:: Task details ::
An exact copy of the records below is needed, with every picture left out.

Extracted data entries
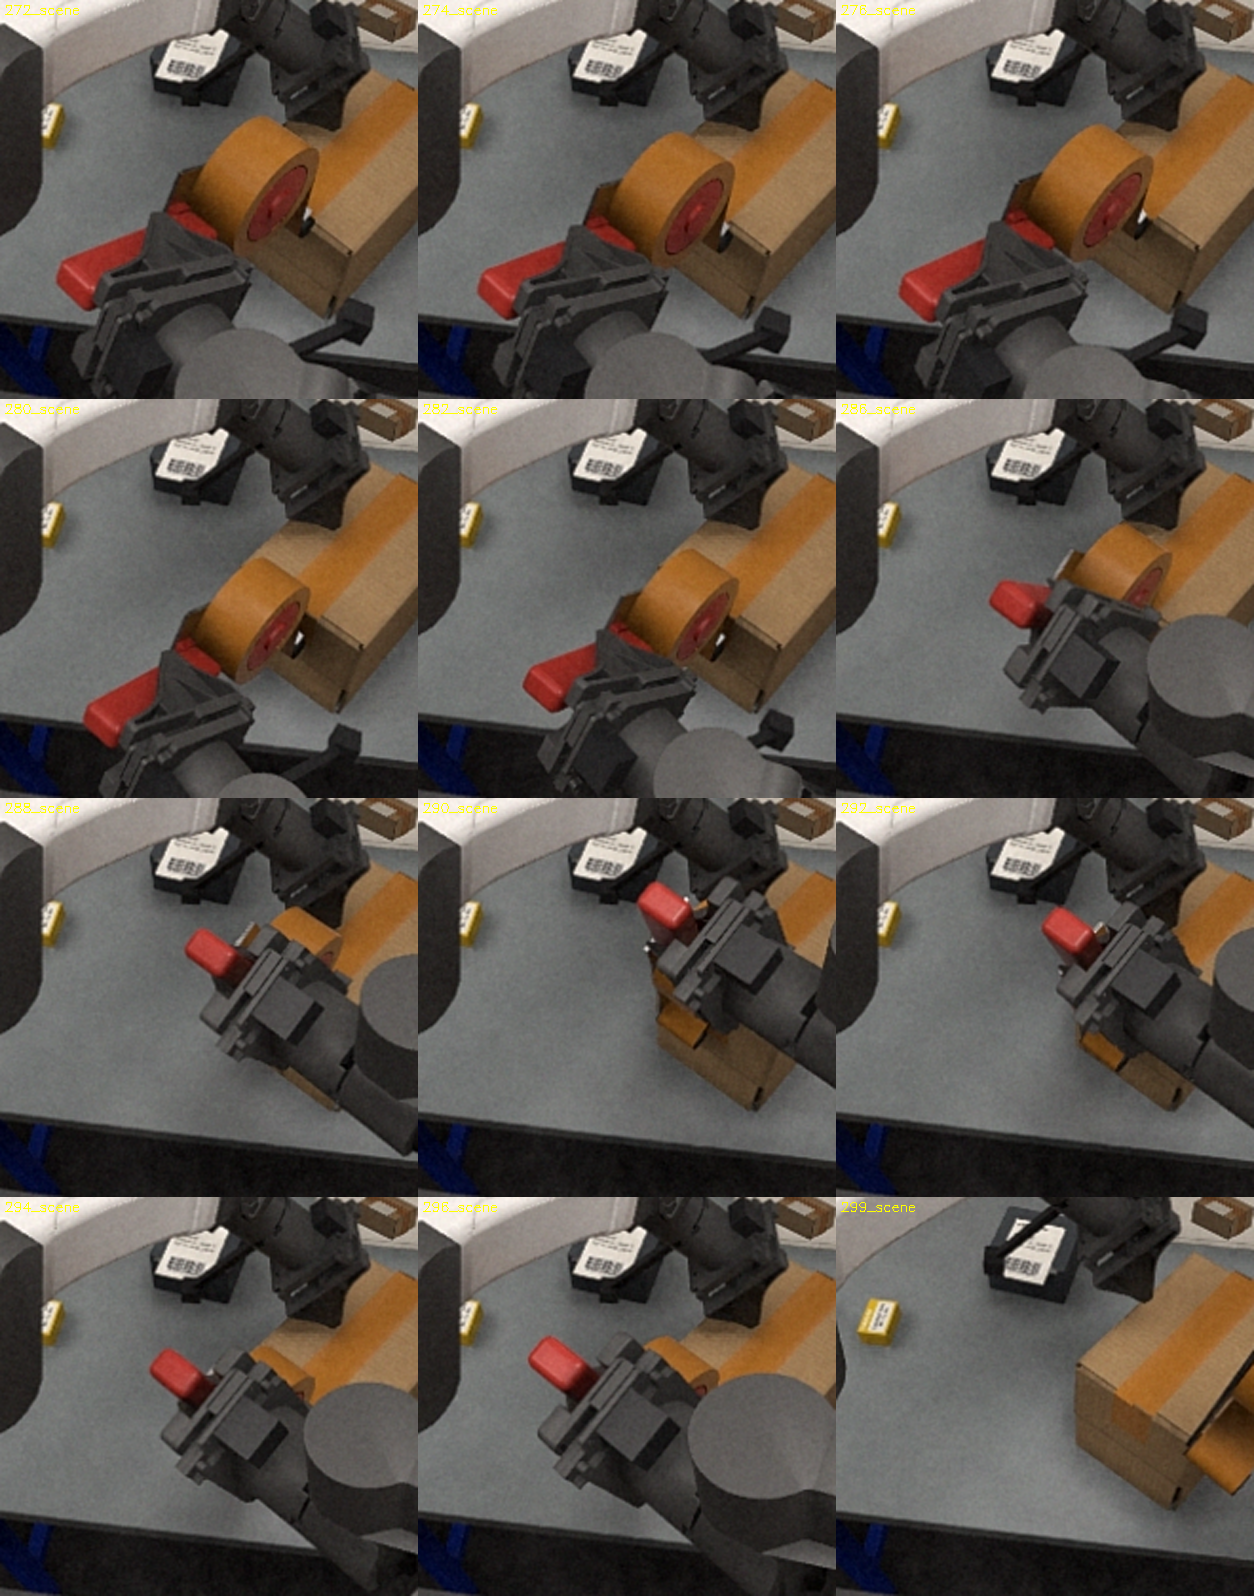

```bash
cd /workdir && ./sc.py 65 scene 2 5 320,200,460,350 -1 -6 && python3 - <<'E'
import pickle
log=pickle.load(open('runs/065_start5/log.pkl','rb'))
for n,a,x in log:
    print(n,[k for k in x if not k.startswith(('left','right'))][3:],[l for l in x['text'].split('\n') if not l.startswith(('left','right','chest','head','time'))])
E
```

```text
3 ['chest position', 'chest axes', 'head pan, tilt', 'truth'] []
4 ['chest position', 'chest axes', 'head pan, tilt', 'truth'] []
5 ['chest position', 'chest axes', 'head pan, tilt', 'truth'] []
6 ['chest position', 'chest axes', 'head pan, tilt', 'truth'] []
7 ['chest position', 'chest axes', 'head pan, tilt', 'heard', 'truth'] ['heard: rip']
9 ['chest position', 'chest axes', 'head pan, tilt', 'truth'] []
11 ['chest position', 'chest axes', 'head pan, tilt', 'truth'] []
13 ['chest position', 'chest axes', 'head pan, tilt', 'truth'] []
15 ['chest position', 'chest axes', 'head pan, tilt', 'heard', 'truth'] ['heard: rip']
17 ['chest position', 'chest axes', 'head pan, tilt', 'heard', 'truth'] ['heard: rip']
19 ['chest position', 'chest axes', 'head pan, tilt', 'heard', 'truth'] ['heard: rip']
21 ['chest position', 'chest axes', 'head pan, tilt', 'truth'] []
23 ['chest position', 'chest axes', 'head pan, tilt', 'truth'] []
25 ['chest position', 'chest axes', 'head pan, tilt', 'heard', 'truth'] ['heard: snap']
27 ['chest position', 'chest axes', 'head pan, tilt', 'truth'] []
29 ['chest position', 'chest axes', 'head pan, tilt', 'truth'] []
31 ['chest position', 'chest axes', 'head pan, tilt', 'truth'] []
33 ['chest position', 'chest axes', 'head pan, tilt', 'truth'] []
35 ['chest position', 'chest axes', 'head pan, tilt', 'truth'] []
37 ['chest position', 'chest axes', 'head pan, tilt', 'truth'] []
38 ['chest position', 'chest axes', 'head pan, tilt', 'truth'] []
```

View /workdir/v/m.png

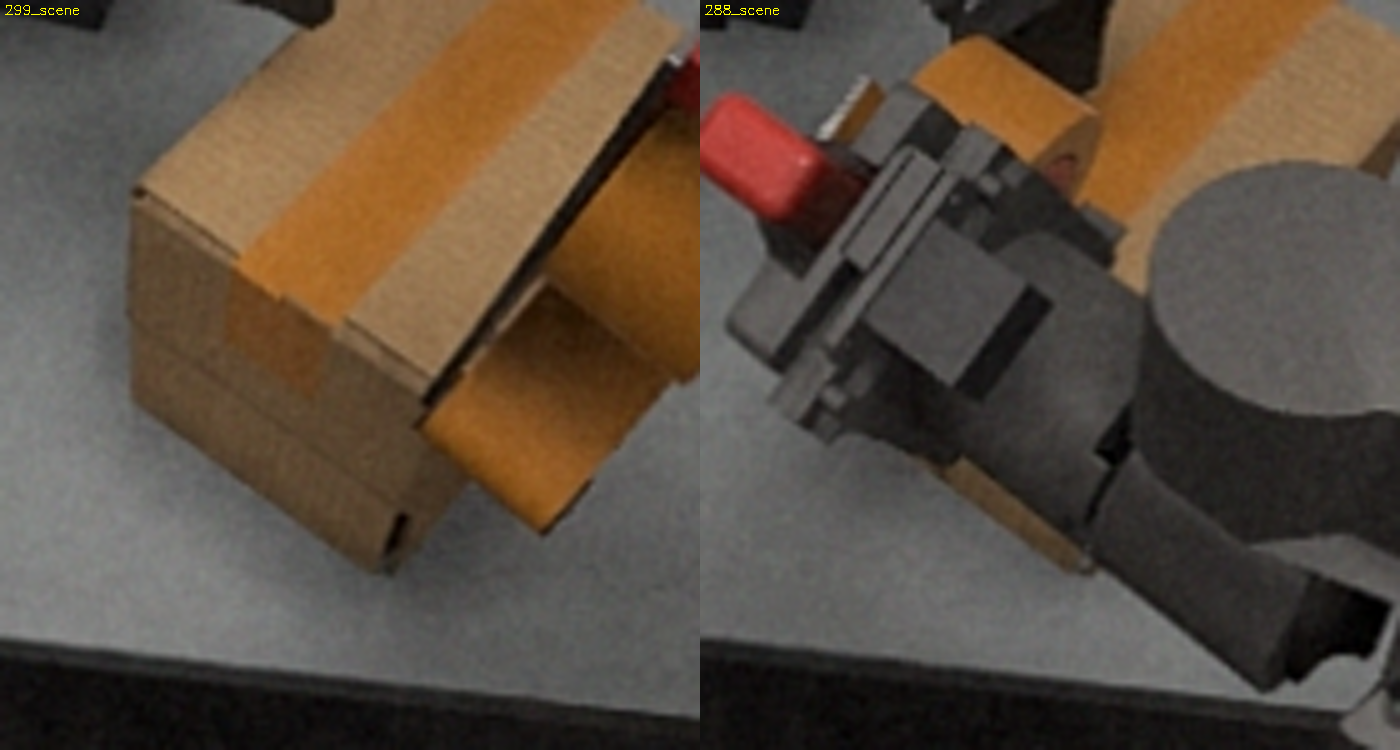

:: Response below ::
```bash
cd /workdir && ./sc.py 65 scene 2 5 320,200,460,350 -1 -6 && python3 - <<'E'
import pickle
log=pickle.load(open('runs/065_start5/log.pkl','rb'))
for n,a,x in log:
    print(n,[k for k in x if not k.startswith(('left','right'))][3:],[l for l in x['text'].split('\n') if not l.startswith(('left','right','chest','head','time'))])
E
```

```text
3 ['chest position', 'chest axes', 'head pan, tilt', 'truth'] []
4 ['chest position', 'chest axes', 'head pan, tilt', 'truth'] []
5 ['chest position', 'chest axes', 'head pan, tilt', 'truth'] []
6 ['chest position', 'chest axes', 'head pan, tilt', 'truth'] []
7 ['chest position', 'chest axes', 'head pan, tilt', 'heard', 'truth'] ['heard: rip']
9 ['chest position', 'chest axes', 'head pan, tilt', 'truth'] []
11 ['chest position', 'chest axes', 'head pan, tilt', 'truth'] []
13 ['chest position', 'chest axes', 'head pan, tilt', 'truth'] []
15 ['chest position', 'chest axes', 'head pan, tilt', 'heard', 'truth'] ['heard: rip']
17 ['chest position', 'chest axes', 'head pan, tilt', 'heard', 'truth'] ['heard: rip']
19 ['chest position', 'chest axes', 'head pan, tilt', 'heard', 'truth'] ['heard: rip']
21 ['chest position', 'chest axes', 'head pan, tilt', 'truth'] []
23 ['chest position', 'chest axes', 'head pan, tilt', 'truth'] []
25 ['chest position', 'chest axes', 'head pan, tilt', 'heard', 'truth'] ['heard: snap']
27 ['chest position', 'chest axes', 'head pan, tilt', 'truth'] []
29 ['chest position', 'chest axes', 'head pan, tilt', 'truth'] []
31 ['chest position', 'chest axes', 'head pan, tilt', 'truth'] []
33 ['chest position', 'chest axes', 'head pan, tilt', 'truth'] []
35 ['chest position', 'chest axes', 'head pan, tilt', 'truth'] []
37 ['chest position', 'chest axes', 'head pan, tilt', 'truth'] []
38 ['chest position', 'chest axes', 'head pan, tilt', 'truth'] []
```

View /workdir/v/m.png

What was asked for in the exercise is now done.